J'ai toujours apprécié la franchise de Roshe, mais là, il en fait carrément trop. Peut-être est-ce la fatigue, mais je n'ai absolument rien fait pour qu'il s'exaspère ainsi sur moi. Je serre les dents.
— Et toi, tu m'expliques ton humeur de bouledogue ?
— Kyrel, j'ai consacré un week-end entier à t'apprendre une langue que je connais de fond en comble, maugrée-t-il en me fusillant du regard. Alors la moindre des choses serait de me ramener au moins quelques bonnes notes ! Merde, tu crois que ça m'amuse, moi ? Tu crois pas que j'aurais aimé foutre autre chose, samedi dernier ?
— Non mais c'est quoi ton problème ? je riposte d'un ton cinglant. D'où tu me parles comme ça ?
— Ça fait une semaine Ky, que je t'apprends les règles que l'on voit au collège. Au collège, merde. Alors ne viens pas me reprocher d'être légèrement contrarié.
Il commence à s'agiter. Ses doigts disparaissent dans les manches de son sweat avant d'être portés à sa bouche. Le visage froid, l'expression fermée : clairement, il ne peut plus me saquer. Mais que s'est-il donc passé pour qu'il soit de si mauvais poil ? Ça me dépasse.
— Alors ne viens pas me reprocher d'être dyslexique. Je fais de mon mieux, tu sais, je marmonne en agrippant le volant.
Son regard s'éclaircit soudain :
— Attends, quoi ? Tu pouvais pas me le dire plus tôt ?
— Je rêve ou tu vas aussi m'engueuler pour ça ? je m'exclame en riant jaune. Vu mes note en langue, t'aurais dû t'en douter.
— Mais quel...
Un soupir traverse ses lèvres.
— Donne-moi ton devoir, il ajoute après quelques secondes de silence.
— Hein ?
— Le sujet de ton DM. Passe-le moi. Je te le fais pour demain. Huit heures moins cinq, derrière le gymnase. »
La paume tendue, Roshe est sur le qui-vive, prêt à sortir. Ses yeux évitent les miens, ce qui fait peser entre nous le genre de malaise que personne ne souhaite partager. Je finis par lui céder mon devoir.

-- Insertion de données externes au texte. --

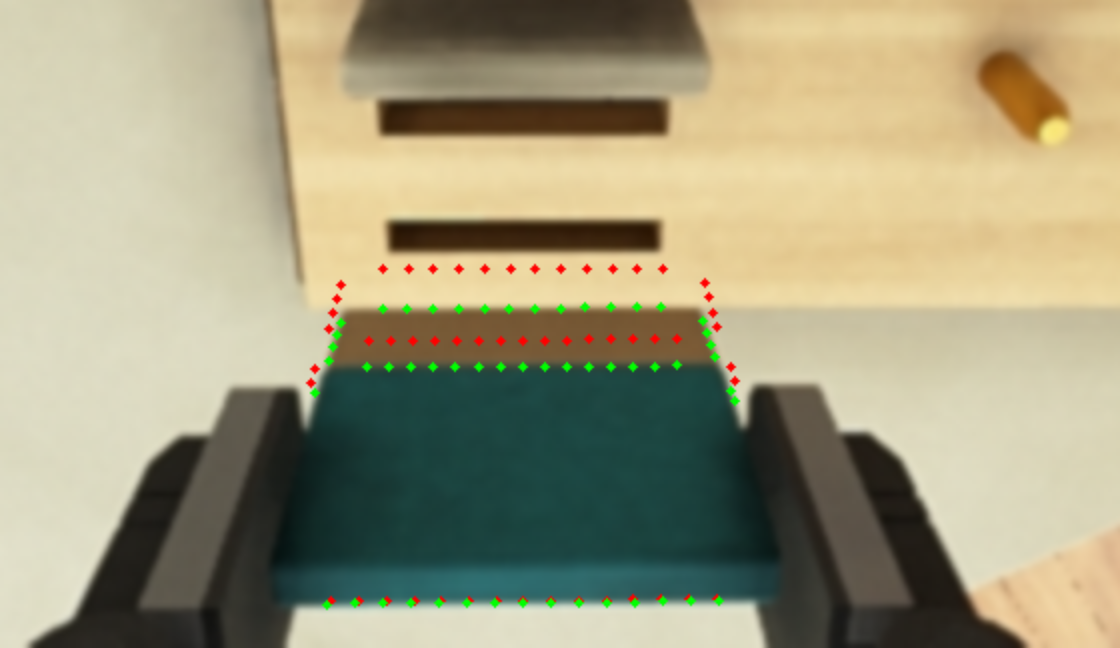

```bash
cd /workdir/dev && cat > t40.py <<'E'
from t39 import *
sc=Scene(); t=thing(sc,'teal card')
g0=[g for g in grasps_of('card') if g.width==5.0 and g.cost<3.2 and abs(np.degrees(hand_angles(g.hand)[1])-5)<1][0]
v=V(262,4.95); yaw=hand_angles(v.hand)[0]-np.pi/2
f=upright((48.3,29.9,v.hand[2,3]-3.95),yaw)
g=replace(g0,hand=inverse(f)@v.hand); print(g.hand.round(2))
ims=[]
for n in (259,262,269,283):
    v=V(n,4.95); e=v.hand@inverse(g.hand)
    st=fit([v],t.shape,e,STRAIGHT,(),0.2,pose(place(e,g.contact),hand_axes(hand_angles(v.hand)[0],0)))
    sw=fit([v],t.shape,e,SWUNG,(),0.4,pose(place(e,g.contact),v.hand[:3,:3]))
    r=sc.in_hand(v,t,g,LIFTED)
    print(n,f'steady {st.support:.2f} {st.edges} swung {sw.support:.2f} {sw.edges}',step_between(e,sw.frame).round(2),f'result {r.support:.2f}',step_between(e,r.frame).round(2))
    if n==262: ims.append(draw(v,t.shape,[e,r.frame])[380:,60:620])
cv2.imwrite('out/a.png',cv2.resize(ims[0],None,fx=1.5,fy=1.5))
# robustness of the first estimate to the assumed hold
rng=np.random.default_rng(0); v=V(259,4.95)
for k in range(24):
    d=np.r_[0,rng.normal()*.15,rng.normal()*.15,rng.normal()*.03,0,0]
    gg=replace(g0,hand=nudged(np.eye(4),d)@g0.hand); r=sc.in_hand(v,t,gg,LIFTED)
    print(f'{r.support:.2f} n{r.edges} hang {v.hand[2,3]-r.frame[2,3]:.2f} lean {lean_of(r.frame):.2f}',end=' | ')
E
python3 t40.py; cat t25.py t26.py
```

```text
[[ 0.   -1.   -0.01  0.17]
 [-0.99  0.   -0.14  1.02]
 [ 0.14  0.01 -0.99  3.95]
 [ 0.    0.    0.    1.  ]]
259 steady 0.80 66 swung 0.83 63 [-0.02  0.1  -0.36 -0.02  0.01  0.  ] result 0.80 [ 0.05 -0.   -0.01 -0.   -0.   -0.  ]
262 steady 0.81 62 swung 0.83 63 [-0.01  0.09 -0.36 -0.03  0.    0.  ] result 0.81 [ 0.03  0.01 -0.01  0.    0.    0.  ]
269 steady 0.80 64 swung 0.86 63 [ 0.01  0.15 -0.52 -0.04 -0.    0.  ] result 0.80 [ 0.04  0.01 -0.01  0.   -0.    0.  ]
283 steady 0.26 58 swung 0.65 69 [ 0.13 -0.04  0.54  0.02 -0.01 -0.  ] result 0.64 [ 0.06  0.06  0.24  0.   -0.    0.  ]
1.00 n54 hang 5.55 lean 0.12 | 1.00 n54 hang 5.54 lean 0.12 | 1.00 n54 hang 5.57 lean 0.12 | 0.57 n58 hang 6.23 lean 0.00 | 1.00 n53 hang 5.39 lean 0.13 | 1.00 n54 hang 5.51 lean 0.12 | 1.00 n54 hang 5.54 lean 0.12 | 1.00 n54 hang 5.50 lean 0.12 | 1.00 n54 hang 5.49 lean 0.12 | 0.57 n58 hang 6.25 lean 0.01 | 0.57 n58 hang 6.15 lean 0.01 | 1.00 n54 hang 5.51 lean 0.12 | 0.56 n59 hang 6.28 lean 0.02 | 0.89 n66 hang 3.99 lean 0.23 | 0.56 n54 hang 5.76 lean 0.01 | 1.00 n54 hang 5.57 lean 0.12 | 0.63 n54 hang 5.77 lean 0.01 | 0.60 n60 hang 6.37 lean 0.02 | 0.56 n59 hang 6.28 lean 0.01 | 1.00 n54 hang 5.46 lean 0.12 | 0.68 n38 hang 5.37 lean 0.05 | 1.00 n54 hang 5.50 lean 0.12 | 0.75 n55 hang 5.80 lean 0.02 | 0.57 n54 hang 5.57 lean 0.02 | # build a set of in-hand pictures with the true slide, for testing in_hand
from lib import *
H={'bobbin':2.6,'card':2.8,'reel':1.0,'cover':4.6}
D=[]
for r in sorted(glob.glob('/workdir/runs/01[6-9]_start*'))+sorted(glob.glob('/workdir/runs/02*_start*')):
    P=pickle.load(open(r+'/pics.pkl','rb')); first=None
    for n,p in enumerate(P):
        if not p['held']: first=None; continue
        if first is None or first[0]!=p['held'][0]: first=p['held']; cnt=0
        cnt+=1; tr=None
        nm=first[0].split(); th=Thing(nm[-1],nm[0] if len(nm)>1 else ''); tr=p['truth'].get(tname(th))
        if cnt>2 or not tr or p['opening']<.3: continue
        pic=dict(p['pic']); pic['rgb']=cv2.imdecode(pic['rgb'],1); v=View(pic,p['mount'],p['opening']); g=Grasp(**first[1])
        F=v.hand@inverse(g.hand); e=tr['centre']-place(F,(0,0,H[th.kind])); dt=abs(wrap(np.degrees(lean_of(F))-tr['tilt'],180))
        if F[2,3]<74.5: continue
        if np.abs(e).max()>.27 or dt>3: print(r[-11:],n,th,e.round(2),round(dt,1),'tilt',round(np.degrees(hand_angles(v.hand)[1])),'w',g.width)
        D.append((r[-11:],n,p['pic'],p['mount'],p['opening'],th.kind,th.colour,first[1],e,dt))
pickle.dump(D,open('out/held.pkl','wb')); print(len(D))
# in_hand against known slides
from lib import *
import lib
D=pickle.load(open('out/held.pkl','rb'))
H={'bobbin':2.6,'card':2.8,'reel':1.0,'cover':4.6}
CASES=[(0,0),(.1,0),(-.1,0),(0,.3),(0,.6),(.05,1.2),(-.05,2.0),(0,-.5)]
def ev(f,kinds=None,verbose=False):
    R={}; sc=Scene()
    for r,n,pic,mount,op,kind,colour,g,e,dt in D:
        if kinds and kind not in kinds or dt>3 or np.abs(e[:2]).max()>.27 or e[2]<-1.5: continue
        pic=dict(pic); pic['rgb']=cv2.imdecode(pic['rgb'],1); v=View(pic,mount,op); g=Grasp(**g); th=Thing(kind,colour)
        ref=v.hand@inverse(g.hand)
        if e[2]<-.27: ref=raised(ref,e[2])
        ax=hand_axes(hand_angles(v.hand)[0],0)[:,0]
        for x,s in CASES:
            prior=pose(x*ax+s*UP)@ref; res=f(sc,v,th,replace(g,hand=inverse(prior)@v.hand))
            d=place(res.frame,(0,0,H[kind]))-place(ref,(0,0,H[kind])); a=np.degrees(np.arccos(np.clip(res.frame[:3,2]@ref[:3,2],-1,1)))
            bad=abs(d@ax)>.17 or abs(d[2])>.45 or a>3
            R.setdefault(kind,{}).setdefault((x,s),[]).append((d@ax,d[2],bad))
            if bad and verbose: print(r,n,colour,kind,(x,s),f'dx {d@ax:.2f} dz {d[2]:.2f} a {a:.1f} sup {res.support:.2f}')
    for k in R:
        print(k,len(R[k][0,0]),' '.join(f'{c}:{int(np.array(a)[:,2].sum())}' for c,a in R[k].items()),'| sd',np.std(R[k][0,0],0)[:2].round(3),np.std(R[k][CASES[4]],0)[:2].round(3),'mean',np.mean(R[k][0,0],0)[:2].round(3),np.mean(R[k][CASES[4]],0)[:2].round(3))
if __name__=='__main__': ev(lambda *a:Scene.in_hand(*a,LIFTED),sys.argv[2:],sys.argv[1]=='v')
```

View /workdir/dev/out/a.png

Comme je l'avais deviné, il saute de son siège et ouvre la portière, paré à s'éclipser. Mais à peine se retrouve-t-il sur le trottoir qu'une lueur de doute traverse son regard. Il m'observe. Il me fixe, un peu perdu et les traits immobiles. Cela fait la deuxième fois qu'il perd ses moyens de cette façon là.
« Bonne nuit Leryk. »
Le moteur vrombit. Le corps prudent de Roshe s'avance dans la nuit, franchit son portillon, et un éclair blanc lui caresse les dents lorsque je passe à sa hauteur.